Timbul sebuah pertanyaan, batas-batas apa yang dimaksud? Tentu penulis ingin sekali memaparkan hal ini dengan gambling dan tuntas tanpa adanya hal yang disembunyikan dan ditahan. Kita semua melihat fakta itu dilapangan, bahwa mata kita telah tertutup oleh kekuasaan dan kepentingan, sehingga segala usaha dan upaya, tidak lagi berorientasi pada kemajuan Aceh Singkil, melainkan pemenuhan hasrat dan kepentingan pribadi atau kelompok. Kita semua dibutakan dan tak lagi mampu untuk melihat, mana yang Haq dan yang Bathil, mana yang baik dan buruk, mana yang suci dan kotor, mana yang jujur dan pembohong, mana yang manipulatif dan provokatif, sungguh segala hal itu tumpang tindih hari ini, dan sangat sukar untuk dapat dibedakan. Bagaimana kita lihat saat ini, politik benar-benar menjadi senjata yang sangat mematikan pergerakan kemajuan Aceh Singkil.
Sebagai anak muda yang mencoba untuk memberikan ide dan gagasan kepada kita semua, terkhusus untuk kemajuan Aceh Singkil, kita tidak dapat berdiam diri sehingga selalu menjadi korban politik dari para “hantu-hantu politik” yang menghancurkan tatanan kehidupan bersosial kita. Mereka adalah dalang dibalik semua keburukan, kemerosotan, dan ketertinggalan Aceh Singkil dalam berbagai sektor. Penulis ingin mengajak kita semua, terkhusus generasi muda, Gen Z dan Millenial untuk bersatu padu menyatukan persepsi, bahwa kita harus terlibat dalam upaya menetralisir keburukan dan kebencian serta money politik yang merajalela di Aceh Singkil, bahkan sampai ke tingkat Desa. Kita harus bersatu padu memberikan pemahaman kepada seluruh masyarakat tentang betapa money politik sangat-sangat berperan besar menghancurkan generasi dan menghambat pembangunan dan kemajuan Aceh Singkil. Ini bukan tentang cukup makan hari ini, tapi ini tentang makan apa kita besok, lusa, satu minggu, satu bulan, bahkan 5 tahun kedepan, money politik menyebabkan tidak adanya pembangunan, menyebabkan tingginya angka stunting, menyebabkan tidak adanya jalan yang dibangun, menyebabkan mahalnya harga kebutuhan pokok, menyebabkan sulitnya mencari pekerjaan, menyebabkan keburukan-keburukan lainnya yang terjadi saat ini.

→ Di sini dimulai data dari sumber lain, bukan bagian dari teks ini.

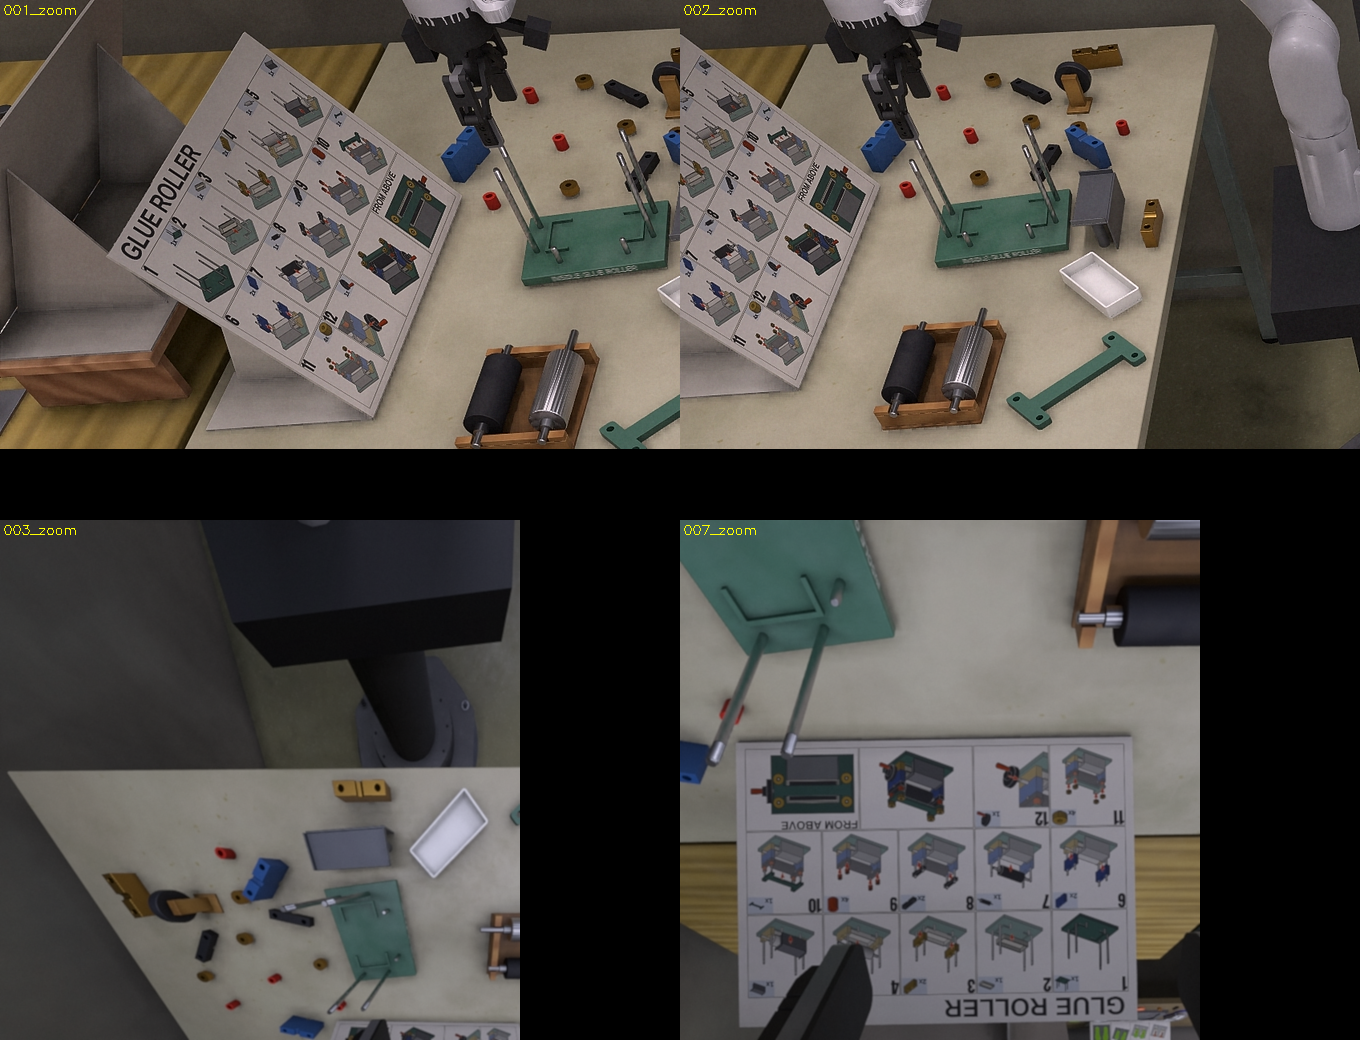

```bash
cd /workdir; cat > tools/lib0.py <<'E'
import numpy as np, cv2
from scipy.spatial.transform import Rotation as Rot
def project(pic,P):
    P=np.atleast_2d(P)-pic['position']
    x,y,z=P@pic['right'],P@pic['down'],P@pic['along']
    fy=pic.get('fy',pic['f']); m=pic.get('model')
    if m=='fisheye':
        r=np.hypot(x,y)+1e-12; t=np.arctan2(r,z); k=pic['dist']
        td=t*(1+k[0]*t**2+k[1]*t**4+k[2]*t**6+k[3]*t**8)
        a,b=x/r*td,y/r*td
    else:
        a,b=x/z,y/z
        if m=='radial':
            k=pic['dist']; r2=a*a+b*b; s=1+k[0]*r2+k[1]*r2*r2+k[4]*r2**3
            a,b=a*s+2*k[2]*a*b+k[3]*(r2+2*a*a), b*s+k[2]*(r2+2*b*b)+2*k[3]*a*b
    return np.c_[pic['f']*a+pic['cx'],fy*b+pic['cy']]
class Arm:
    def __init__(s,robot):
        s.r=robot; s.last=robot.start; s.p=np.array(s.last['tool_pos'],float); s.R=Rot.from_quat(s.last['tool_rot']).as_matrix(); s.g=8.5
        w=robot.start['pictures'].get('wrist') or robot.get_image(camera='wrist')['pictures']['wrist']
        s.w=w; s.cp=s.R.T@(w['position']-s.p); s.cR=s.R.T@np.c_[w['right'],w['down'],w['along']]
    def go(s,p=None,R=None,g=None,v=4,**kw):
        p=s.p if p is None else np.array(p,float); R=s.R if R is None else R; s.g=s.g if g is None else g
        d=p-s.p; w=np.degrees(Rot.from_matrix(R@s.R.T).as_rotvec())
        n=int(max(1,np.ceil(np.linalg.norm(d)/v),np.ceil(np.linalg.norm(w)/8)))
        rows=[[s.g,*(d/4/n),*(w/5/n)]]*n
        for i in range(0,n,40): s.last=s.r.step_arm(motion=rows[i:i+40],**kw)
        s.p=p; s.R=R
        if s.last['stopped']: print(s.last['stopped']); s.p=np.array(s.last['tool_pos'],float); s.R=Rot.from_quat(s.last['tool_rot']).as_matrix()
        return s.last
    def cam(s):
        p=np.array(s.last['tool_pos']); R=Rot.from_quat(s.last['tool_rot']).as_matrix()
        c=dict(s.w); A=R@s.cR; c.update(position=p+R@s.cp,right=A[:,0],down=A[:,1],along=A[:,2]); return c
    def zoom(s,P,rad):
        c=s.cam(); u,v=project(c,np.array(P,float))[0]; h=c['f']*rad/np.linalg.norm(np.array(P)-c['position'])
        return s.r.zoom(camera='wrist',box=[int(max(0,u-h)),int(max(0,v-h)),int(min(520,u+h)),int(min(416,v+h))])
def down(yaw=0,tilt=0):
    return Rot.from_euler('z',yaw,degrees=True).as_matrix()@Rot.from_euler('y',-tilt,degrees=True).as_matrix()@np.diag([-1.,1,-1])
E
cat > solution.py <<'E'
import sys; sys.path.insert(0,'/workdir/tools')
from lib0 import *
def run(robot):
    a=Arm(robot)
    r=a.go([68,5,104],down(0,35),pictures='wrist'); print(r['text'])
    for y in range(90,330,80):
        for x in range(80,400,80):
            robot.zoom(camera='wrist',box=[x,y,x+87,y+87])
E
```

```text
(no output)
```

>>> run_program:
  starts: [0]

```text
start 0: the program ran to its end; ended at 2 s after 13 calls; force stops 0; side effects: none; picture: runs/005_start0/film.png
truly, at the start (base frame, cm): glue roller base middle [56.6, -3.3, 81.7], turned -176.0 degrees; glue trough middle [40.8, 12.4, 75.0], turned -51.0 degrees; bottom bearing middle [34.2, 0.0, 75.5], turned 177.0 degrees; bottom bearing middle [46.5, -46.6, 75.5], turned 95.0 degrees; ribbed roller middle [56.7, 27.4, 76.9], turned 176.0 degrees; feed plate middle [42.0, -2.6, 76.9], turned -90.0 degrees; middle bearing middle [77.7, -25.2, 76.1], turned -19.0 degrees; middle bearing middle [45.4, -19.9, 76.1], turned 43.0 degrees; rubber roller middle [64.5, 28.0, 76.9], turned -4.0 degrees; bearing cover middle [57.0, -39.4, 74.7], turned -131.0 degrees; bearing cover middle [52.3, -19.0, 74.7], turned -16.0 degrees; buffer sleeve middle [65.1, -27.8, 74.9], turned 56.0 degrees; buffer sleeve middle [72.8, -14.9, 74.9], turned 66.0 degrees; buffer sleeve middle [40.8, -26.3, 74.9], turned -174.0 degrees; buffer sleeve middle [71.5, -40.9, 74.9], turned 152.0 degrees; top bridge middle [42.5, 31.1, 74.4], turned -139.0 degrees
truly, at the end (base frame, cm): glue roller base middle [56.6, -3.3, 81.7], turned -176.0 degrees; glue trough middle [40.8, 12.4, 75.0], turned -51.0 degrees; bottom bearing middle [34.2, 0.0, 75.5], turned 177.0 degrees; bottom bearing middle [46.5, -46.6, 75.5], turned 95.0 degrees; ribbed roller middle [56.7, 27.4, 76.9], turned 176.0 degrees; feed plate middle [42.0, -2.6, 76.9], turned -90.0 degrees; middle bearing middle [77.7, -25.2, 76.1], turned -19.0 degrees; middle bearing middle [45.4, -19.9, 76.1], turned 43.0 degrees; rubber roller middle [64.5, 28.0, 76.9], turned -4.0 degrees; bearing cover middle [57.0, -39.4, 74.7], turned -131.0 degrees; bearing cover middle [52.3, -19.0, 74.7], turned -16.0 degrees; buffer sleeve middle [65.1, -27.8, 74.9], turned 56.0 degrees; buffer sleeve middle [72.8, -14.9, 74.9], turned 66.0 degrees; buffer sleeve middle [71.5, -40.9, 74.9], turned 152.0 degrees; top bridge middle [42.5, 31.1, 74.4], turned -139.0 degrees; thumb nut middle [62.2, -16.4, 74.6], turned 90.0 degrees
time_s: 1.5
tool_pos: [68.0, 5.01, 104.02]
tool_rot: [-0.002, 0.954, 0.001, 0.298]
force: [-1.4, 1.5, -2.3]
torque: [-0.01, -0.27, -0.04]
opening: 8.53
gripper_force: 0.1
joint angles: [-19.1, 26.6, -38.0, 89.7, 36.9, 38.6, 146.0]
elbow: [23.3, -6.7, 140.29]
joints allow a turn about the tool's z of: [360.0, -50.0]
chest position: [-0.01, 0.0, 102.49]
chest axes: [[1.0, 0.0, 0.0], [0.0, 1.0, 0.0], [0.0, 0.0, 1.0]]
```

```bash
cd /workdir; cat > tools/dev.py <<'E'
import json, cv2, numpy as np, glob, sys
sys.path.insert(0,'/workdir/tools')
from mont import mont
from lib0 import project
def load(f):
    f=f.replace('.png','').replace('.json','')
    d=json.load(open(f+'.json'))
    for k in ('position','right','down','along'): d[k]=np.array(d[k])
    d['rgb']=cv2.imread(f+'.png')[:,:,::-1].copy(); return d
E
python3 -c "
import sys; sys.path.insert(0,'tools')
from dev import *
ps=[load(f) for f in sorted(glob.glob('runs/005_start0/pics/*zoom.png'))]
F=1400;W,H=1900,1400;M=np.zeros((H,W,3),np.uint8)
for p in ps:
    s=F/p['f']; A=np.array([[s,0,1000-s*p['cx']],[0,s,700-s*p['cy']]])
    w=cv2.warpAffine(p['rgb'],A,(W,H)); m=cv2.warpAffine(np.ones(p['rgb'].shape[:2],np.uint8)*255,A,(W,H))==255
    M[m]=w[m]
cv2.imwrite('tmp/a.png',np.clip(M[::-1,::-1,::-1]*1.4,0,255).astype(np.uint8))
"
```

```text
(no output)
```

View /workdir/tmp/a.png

Dalam QS. Al-Alaq ayat 6, dijelaskan bahwa “Sungguh manusia benar-benar telah melampaui batas”. Ini adalah hal yang tidak dapat kita sangkal dan pungkiri, bahwa keadaan Aceh Singkil saat ini benar-benar telah melampaui batas. Batas yang seharusnya menjadikan kita hidup dalam keberaturan. bukan malah membawa kita pada kebutaan dan kesesatan. Dunia hanyalah fatamorgana, namun sebab ulah “hantu-hantu politik” itu, kita buta bahkan lupa bahwa dunia ini Fana. Kita menghalalkan segala cara untuk dapat menjangkau keinginan yang diimpikan, namun lupa dengan nilai-nilai hidup dan kehidupan. Segala kerusakan baik di Pemerintahan, Pedesaan, Perkotaan, Pendidikan, Ekonomi, Sosial, Budaya, Pariwisata, Lingkungan, adalah akibat dari keserakahan para pemimpin dan wakil rakyat yang haus akan kekuasaan dan kekayaan, namun lupa akan keseimbangan alam. Tulisan ini akan terus berjalan, mengawal proses perkembangan dan kemajuan Aceh Singkil, untuk kita dan anak cucu kita kelak. Penutup, penulis kembali mengajak kita semua terutama generasi muda, agar jangan molor dan apatis terhadap perkembangan dan kemajuan Aceh Singkil. Ambillah peran dan lakukan sesuai arahan dan aturan. Kita bisa, jika kita bersatu dalam kebaikan dan perjuangan. Menuju Aceh Singkil Emas 2045, dan seterusnya.